The densities of pure water, aqueous maltose, and aqueous lactose are presented in Table 2. The densities of water are in good agreement with the values reported in the literature.^39–41 Densities of copper(II) sulfate solutions having a concentration range from 1.0–9.0 × 10⁻² mol kg⁻¹ in water, aqueous lactose, and aqueous maltose at temperatures of 303.15, 308.15, 313.15, 318.15, and 323.15 K are tabulated in Table 3. The uncertainty in the density of solvents and copper(II) sulfate solutions was evaluated from the instrumental uncertainties in the mass and volume measurements by applying eqn (1).

U_d = (U_m/m + U_v/v) × d (1)

where U_m, U_v, and U_d represent the uncertainties in mass measurement, volume measurement, and density measurement, respectively. The density increased with an increase in the concentration of the copper(II) sulfate (solute) and maltose/lactose (co-solute) in the water because both these materials are solids with a higher density as compared to water and produce strong intermolecular attractions in the solution due to their high charge.⁴² An increase in temperature decreases the density of the copper(II) sulfate solutions because increased thermal agitation raises the kinetic energy of the ions and molecules in the solution, causing an expansion in the volume of the solution and a decrease in the ratio of mass per unit volume.⁴³ The representative plots showing the effect of the nature of the solvent, concentration of copper(II) sulfate, and temperature on the density of solutions are shown in Fig. 1 and 2.

Fig. 1 The effect of molality and temperature on the density of aqueous copper(II) sulfate solutions (average error is ±0.20%).

Fig. 2 The effect of molality and temperature on the density of copper(II) sulfate solutions in different solvents (average error is ±0.21%).

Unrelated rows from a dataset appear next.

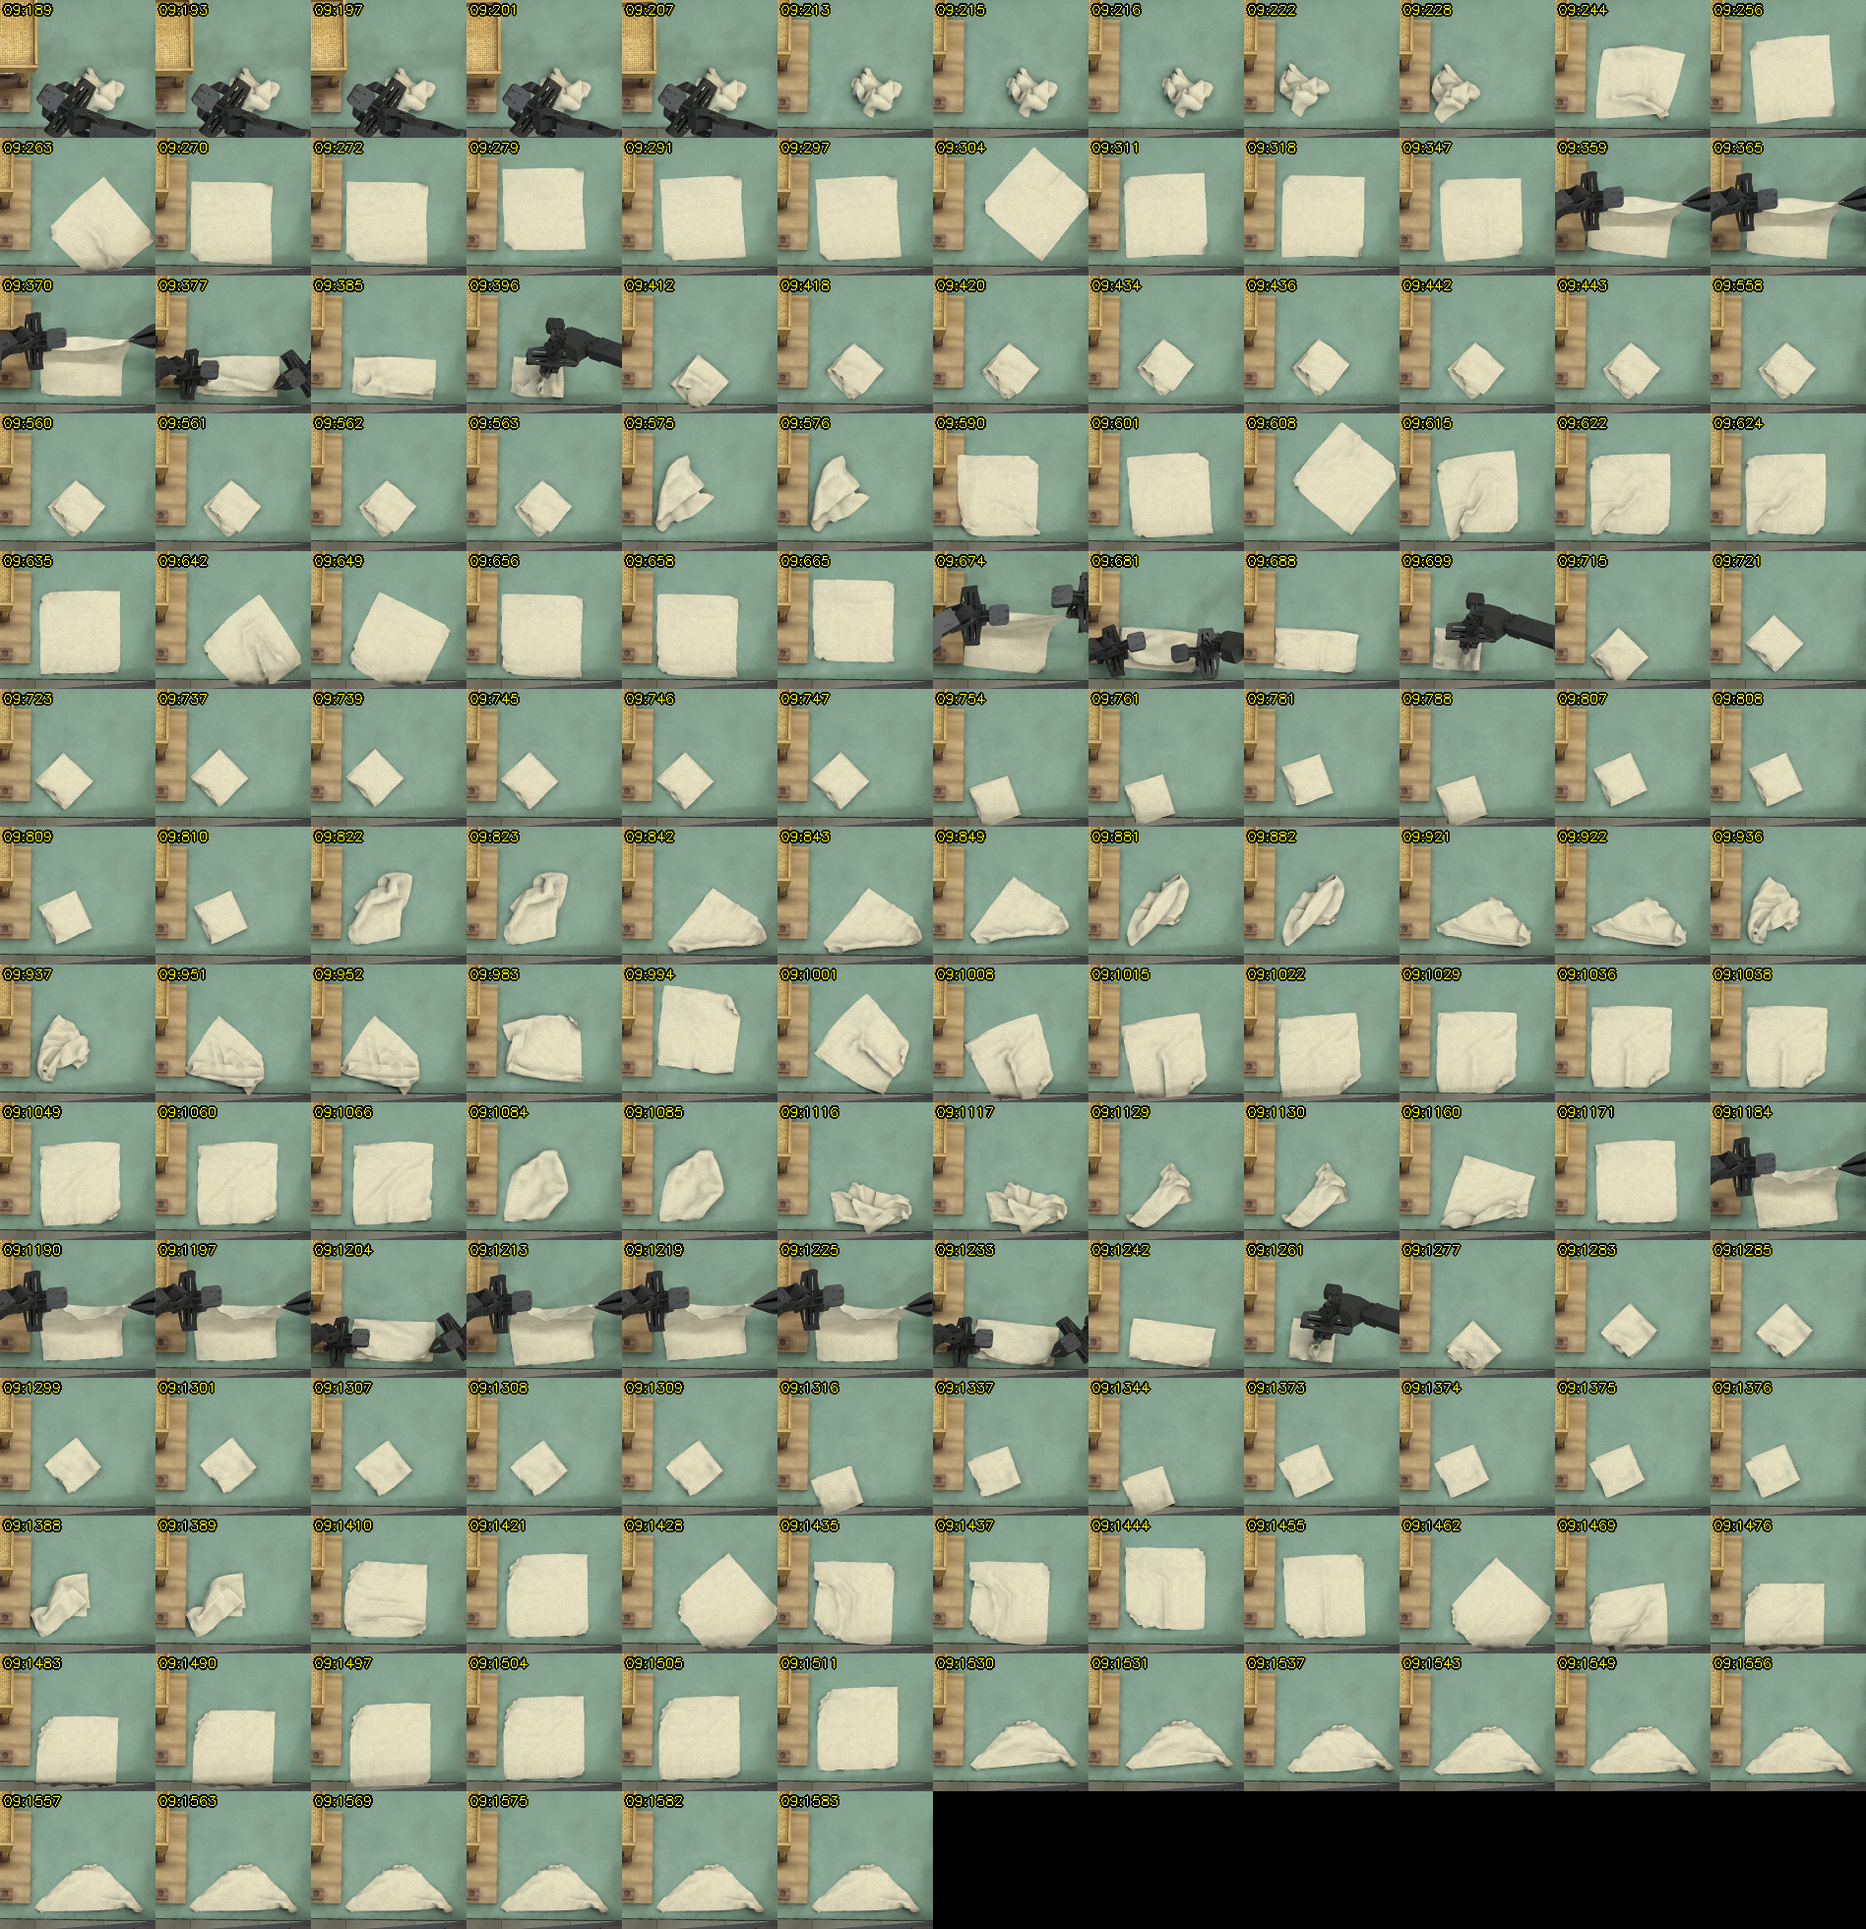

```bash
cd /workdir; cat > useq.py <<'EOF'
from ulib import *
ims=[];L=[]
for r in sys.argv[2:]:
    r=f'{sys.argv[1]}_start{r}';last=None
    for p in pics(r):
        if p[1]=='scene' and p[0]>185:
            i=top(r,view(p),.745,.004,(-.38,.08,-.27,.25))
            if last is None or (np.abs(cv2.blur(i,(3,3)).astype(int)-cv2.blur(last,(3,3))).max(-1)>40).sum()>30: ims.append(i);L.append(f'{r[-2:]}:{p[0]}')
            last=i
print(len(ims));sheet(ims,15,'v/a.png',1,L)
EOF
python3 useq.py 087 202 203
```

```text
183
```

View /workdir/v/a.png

The linear plots of density versus molality of solution in Fig. 1 and 2 are indicative of a directly proportional relationship between the density of the solution and its molality, which is proof of solute–solvent interaction of significant magnitude. The relationship between the density of a solution and the solute–solvent interaction inside the solution can be explained in the context of the free volume present in the solution. Free volume is the unoccupied space between different molecules in the three-dimensional structure of the bulk solvent and permits molecular movement and molecular interactions. The free volume is very sensitive to the addition of highly charged solute ions and temperature changes. Water is a liquid, and its molecules are rather loosely packed as compared to the solid copper(II) sulfate; therefore, as the concentration of the copper(II) sulfate in the solution is increased, the free volume inside the solution decreases, while an increase in temperature produces a reverse effect. Upon an increase in the molality of the solution, the increased number of charged ions (Cu²⁺ and SO₄²⁻) form a more closely packed ion-molecular network, which strengthens the ion–solvent interactions and decreases the volume of the solution.^26,44,45 The increase in density due to the increase in the concentration of maltose and lactose is also due to the same effect because both these molecules have multiple polar sites and interact strongly with water through hydrogen bonding.⁴⁶

The relationship between the density and temperature of the water is complex due to various contributing factors, such as thermal expansion with the increase in temperature, due to the weakening/breaking/re-forming of hydrogen bonds, accompanied by a change in the structure of water molecules, and three-dimensional packing of water molecules in the bulk liquid. At a constant molality and pressure, the density of the solution and its temperature can be related by a polynomial mathematical model presented in eqn (2).^47,48

d = A₀ + A₁(T − 273.15) + A₂(T − 273.15)² (2)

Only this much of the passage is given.